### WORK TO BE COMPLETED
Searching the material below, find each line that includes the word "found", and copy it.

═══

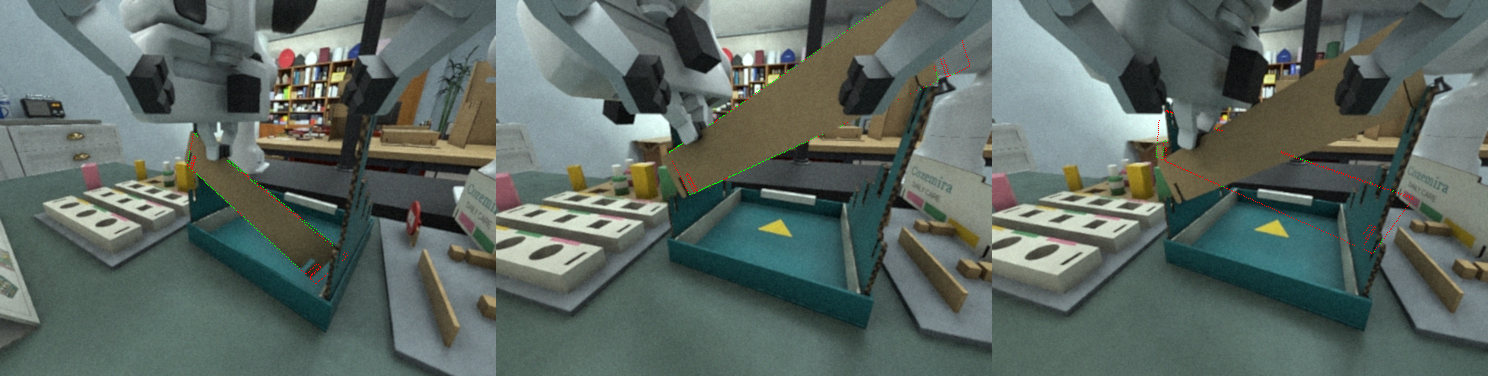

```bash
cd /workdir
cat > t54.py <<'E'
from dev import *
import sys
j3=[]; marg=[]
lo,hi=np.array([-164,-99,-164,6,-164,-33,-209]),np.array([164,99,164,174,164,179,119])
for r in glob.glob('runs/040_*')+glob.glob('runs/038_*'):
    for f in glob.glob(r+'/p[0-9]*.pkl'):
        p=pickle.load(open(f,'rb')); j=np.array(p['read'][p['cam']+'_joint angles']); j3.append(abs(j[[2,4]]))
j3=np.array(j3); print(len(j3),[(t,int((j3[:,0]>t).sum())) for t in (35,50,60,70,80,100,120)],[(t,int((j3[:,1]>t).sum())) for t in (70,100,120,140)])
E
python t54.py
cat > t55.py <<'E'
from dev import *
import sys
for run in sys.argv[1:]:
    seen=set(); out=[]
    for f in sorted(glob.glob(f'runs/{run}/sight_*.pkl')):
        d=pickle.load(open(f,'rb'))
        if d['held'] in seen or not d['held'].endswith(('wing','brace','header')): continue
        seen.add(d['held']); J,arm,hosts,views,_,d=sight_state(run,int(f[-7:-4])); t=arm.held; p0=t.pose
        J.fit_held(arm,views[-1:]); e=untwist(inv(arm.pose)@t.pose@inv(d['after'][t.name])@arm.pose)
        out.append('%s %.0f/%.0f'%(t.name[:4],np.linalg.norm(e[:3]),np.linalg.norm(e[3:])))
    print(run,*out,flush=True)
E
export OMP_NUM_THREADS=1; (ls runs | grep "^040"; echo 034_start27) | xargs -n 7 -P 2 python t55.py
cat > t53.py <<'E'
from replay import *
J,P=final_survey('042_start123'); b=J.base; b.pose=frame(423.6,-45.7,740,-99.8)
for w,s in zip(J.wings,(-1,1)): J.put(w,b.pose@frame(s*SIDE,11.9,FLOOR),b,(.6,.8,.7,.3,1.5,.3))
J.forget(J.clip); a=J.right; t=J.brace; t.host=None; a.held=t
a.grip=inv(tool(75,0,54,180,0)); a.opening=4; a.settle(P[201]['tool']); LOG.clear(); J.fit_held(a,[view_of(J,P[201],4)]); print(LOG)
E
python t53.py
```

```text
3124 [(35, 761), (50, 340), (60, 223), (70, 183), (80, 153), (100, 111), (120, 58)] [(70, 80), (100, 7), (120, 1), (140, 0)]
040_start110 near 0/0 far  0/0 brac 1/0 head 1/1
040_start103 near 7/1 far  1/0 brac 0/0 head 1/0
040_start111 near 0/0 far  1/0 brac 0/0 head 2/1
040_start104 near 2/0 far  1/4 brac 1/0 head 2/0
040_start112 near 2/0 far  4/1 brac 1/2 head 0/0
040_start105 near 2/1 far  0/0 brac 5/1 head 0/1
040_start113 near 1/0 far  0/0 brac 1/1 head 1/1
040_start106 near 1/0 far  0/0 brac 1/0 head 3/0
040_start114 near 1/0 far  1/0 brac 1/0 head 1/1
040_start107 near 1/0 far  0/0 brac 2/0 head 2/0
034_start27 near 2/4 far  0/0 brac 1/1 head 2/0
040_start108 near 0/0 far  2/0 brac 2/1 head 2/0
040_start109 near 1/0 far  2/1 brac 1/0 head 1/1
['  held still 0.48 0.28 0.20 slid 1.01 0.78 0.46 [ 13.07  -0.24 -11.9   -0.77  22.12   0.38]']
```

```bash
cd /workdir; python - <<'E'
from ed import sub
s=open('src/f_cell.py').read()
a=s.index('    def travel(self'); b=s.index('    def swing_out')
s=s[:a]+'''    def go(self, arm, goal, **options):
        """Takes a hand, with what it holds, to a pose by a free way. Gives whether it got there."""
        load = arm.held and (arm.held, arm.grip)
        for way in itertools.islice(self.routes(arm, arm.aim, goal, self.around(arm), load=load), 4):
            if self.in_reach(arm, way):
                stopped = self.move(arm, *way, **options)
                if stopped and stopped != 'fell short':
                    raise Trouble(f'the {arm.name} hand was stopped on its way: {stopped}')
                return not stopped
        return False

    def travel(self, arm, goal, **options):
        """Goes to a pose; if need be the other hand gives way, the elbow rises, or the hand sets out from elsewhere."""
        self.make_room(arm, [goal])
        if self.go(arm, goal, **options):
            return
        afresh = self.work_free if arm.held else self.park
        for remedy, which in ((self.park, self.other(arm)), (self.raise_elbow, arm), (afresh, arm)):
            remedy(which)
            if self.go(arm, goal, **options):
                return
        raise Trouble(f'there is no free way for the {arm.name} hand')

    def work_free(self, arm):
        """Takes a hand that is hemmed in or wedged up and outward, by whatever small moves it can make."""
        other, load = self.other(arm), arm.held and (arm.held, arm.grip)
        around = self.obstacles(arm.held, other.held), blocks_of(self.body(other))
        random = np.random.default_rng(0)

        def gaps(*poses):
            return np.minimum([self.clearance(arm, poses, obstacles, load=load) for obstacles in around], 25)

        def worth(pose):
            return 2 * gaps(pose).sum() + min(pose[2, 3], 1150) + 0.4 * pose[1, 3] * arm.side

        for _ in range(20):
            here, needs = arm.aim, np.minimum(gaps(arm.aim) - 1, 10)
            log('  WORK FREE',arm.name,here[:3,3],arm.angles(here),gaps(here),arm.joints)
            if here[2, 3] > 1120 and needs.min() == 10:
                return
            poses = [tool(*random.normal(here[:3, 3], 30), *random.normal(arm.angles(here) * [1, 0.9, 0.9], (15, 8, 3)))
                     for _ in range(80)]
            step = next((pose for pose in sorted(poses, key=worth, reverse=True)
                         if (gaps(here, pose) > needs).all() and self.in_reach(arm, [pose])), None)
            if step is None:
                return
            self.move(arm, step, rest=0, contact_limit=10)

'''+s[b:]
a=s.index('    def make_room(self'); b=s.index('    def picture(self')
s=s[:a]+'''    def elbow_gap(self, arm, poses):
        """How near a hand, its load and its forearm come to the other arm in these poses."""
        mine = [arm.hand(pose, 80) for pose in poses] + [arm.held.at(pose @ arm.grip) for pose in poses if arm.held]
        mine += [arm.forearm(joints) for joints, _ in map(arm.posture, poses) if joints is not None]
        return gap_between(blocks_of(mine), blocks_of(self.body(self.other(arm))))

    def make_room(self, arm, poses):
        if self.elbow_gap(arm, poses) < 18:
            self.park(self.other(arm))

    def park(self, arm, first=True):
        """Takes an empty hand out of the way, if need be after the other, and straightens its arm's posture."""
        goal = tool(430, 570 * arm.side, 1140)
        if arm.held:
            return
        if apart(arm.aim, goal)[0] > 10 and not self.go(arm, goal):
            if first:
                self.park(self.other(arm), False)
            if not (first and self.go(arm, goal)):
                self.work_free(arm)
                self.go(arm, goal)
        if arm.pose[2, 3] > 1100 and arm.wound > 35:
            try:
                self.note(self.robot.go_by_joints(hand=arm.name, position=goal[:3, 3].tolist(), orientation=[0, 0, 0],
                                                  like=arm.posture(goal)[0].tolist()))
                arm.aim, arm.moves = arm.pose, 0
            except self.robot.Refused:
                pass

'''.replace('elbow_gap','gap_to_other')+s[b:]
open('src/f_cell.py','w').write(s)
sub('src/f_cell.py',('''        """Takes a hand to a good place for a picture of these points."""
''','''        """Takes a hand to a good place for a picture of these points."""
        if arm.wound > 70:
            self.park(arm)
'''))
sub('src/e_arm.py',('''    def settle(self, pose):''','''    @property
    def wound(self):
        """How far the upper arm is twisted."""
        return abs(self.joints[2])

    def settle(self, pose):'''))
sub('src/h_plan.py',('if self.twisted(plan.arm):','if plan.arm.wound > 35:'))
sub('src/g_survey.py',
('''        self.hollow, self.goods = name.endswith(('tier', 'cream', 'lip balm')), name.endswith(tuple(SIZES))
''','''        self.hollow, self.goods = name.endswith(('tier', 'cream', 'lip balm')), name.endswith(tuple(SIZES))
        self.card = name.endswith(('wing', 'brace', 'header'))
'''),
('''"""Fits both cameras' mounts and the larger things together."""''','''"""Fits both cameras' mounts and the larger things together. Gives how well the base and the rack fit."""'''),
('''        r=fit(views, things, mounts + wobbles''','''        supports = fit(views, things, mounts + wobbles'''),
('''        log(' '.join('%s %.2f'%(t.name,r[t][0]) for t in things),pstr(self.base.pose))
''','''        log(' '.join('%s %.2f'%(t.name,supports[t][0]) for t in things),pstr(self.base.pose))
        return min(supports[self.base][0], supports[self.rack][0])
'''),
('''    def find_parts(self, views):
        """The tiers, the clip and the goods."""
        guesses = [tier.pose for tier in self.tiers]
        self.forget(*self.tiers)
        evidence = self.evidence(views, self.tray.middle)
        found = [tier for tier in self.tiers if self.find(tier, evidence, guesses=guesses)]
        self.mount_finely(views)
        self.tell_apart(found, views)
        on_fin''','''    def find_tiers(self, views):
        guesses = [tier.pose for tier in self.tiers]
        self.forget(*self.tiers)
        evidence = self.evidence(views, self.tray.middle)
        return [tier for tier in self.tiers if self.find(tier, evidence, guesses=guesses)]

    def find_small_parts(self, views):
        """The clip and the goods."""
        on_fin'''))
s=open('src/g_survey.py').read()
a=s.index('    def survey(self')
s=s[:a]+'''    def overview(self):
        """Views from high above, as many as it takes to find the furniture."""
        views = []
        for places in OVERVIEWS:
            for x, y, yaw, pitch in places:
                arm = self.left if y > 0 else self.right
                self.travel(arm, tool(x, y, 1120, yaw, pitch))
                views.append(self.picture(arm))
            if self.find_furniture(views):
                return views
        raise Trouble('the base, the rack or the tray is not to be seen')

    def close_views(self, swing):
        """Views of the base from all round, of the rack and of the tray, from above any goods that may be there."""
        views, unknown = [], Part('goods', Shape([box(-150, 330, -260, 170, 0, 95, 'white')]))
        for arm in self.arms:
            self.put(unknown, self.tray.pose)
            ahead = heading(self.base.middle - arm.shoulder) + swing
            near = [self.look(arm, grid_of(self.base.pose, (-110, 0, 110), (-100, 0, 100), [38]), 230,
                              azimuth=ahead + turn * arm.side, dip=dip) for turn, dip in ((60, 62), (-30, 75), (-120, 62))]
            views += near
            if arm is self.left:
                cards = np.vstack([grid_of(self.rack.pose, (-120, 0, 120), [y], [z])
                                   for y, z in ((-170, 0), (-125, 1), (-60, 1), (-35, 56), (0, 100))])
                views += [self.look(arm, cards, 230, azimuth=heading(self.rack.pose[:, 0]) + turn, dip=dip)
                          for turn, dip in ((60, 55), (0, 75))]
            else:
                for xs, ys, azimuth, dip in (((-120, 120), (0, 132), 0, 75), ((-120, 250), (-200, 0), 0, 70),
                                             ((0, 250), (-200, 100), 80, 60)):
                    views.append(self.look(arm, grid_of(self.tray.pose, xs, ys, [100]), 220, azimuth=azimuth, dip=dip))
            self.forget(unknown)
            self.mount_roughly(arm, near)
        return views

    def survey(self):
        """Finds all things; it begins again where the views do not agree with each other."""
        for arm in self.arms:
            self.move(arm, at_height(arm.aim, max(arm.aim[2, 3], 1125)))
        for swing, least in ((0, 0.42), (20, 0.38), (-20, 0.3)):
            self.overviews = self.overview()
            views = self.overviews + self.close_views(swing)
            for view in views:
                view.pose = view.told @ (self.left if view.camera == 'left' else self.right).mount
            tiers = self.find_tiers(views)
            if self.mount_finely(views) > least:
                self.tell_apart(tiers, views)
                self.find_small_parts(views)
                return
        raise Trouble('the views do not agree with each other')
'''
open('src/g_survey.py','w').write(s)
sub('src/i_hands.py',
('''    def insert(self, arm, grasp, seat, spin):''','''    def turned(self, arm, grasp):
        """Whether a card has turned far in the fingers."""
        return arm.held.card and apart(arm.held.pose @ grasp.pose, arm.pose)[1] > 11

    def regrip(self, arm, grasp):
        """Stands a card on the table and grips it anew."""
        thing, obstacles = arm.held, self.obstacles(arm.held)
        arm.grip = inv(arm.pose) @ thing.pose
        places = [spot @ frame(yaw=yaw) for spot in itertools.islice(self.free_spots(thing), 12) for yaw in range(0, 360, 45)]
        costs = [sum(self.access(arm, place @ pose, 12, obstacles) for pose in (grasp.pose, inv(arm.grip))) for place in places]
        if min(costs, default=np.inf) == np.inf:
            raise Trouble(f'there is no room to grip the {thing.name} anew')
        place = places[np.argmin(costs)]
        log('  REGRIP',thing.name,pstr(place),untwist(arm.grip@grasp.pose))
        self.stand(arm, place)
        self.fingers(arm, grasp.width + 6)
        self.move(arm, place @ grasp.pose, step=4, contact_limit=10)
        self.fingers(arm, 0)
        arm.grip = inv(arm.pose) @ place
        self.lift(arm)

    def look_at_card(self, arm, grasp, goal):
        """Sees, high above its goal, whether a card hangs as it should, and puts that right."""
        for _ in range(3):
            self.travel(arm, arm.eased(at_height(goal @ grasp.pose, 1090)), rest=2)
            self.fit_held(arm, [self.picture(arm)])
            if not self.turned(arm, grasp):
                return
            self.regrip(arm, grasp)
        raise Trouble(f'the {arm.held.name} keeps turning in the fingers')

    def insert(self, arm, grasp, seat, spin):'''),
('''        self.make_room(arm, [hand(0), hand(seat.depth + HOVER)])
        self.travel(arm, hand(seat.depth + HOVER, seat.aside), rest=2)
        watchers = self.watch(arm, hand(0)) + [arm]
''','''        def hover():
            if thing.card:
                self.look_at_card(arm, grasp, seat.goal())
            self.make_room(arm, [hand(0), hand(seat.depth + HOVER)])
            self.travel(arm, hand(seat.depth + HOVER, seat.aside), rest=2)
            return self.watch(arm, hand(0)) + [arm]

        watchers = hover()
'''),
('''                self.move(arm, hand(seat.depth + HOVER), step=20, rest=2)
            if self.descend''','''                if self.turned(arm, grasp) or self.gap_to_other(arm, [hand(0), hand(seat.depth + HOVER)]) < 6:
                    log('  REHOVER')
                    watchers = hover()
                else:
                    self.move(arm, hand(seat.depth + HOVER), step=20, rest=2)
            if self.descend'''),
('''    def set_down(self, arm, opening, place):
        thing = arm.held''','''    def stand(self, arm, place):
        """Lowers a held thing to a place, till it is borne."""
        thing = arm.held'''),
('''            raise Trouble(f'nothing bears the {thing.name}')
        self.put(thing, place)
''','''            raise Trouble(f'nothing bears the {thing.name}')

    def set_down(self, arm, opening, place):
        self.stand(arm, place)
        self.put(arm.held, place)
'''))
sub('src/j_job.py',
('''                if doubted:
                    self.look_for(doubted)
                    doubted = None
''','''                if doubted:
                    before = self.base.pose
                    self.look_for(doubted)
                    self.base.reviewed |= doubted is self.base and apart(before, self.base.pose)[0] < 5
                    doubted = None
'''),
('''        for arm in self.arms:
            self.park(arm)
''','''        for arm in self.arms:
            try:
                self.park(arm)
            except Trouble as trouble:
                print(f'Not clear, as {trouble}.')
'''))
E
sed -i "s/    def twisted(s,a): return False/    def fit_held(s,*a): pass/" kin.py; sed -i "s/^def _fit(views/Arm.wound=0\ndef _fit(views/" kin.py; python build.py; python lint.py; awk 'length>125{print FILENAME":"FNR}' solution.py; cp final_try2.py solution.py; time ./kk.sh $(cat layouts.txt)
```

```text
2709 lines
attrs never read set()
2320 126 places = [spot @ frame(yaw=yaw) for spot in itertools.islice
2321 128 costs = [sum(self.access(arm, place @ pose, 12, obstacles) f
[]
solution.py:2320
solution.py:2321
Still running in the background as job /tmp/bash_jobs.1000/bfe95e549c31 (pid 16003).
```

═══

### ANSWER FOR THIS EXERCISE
        found = [tier for tier in self.tiers if self.find(tier, evidence, guesses=guesses)]
        self.tell_apart(found, views)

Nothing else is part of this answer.